Spaanse ombudsman: 1 op 100 Spanjaarden slachtoffer van misbruik in kerkelijke instituties

Naar schatting één op de honderd mensen in Spanje is slachtoffer geworden van seksueel misbruik door leden van de kerk. Dat schrijft de Spaanse ombudsman vrijdag in een 777 pagina’s tellend rapport. Daaruit blijkt dat 1,13 procent van de ondervraagden als kind seksueel misbruik heeft meegemaakt in religieuze sfeer. Volgens de Spaanse krant El País is Spanje daarmee het land met de hoogste officiële prognose van slachtoffers. „De kwestie is, zonder enige twijfel, niets anders dan schandalig”, aldus de ombudsman.


Lees ook
Ook in Nederland hielden bisschoppen en kardinalen misbruik in stand

De Roermondse oud-bisschop Jo Gijsen in 1981.

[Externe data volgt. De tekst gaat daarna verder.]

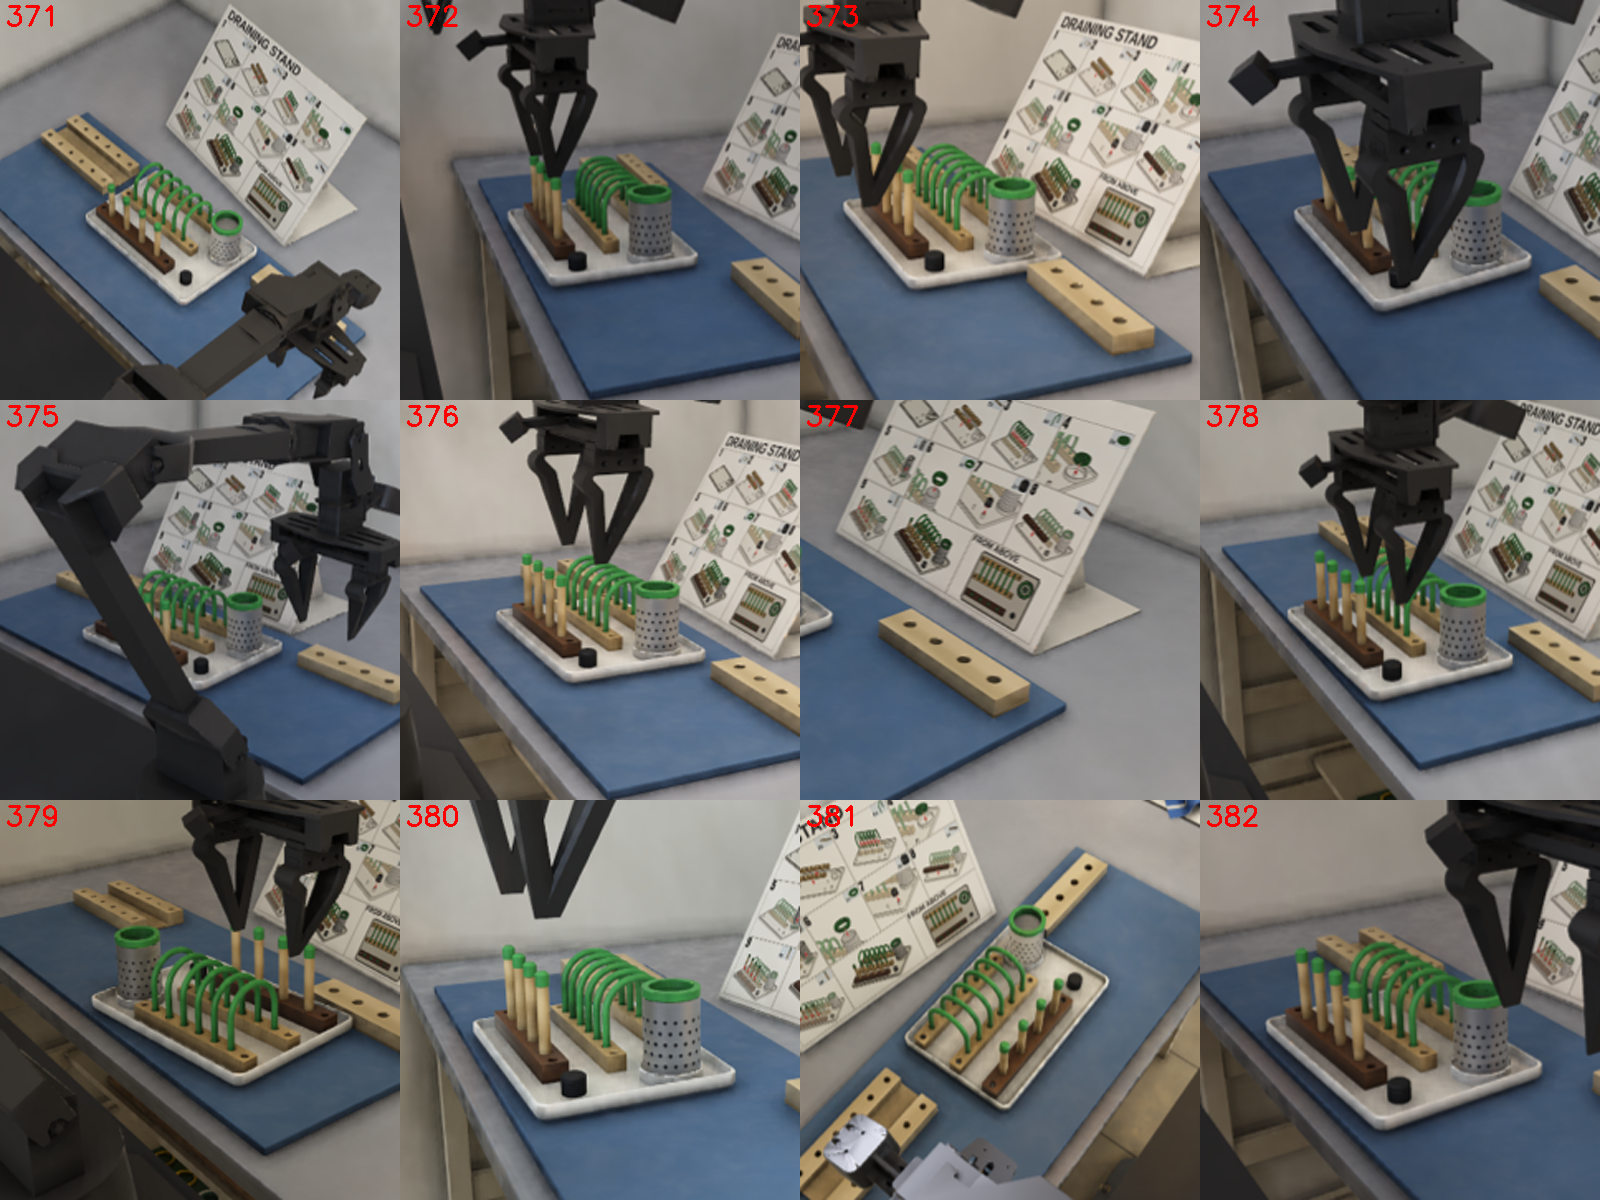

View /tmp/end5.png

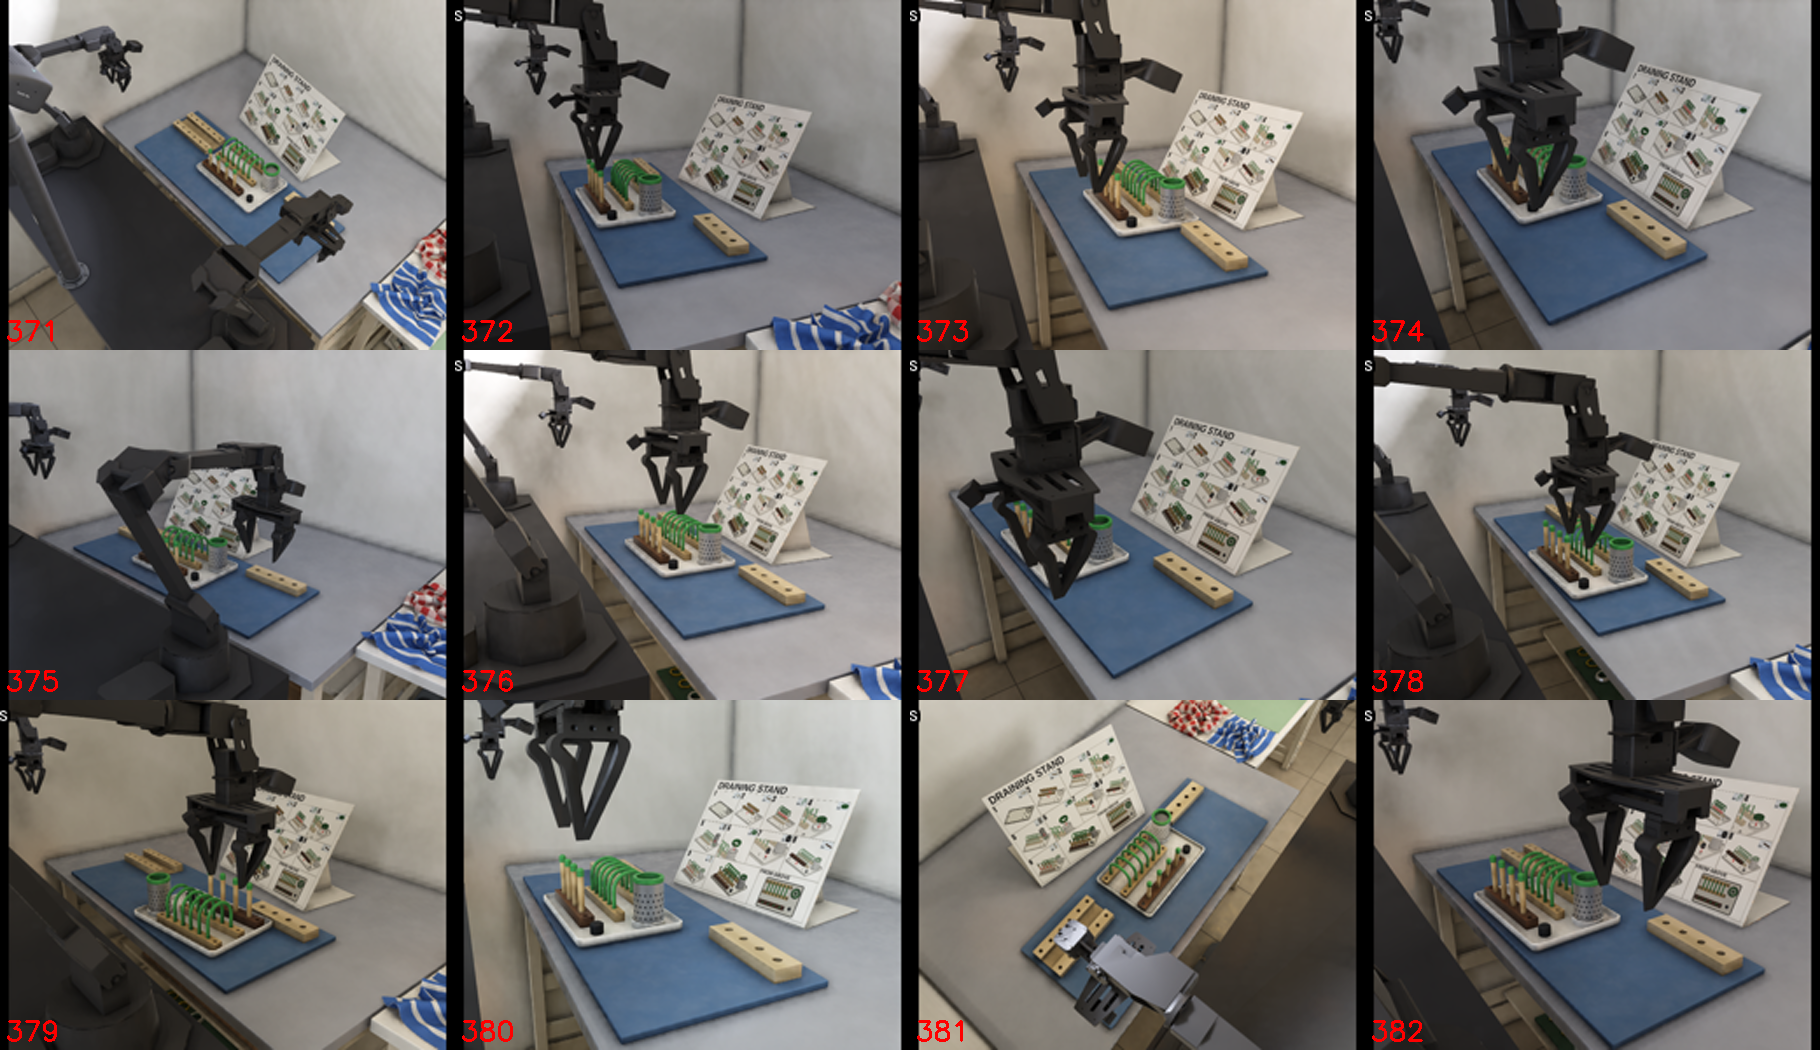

Het percentage gaat over misbruik door priesters en andere geestelijken, maar ook door niet-geestelijken als leraren en vrijwilligers in kerkelijke instituties. Het onderzoek richt zich voornamelijk op misbruik binnen de Katholieke kerk. Voor het onderzoek vulden meer dan achtduizend Spanjaarden een vragenlijst in, een steekproef die volgens de ombudsman representatief is voor de Spaanse bevolking. Sommige slachtoffers waren vrouw, maar de meeste waren man.

Onterechte stilte

Het rapport is kritisch op de rol van de kerk bij het verhullen van deze misstanden. Ook tijdens dit onderzoek stuitte de ombudsman soms nog op bisschoppen die niet wilden meewerken. De ombudsman spreekt van „onterechte stilte” waardoor het lijden en isolement van slachtoffers soms jarenlang onopgemerkt bleef. „De ernst van het fenomeen wordt niet alleen duidelijk uit hoe intens de slachtoffers hebben geleden, maar ook uit het grote aantal mensen dat getroffen is en hoe hun vertrouwen is geschonden door een instelling die duidelijk macht en moreel gezag uitoefent.”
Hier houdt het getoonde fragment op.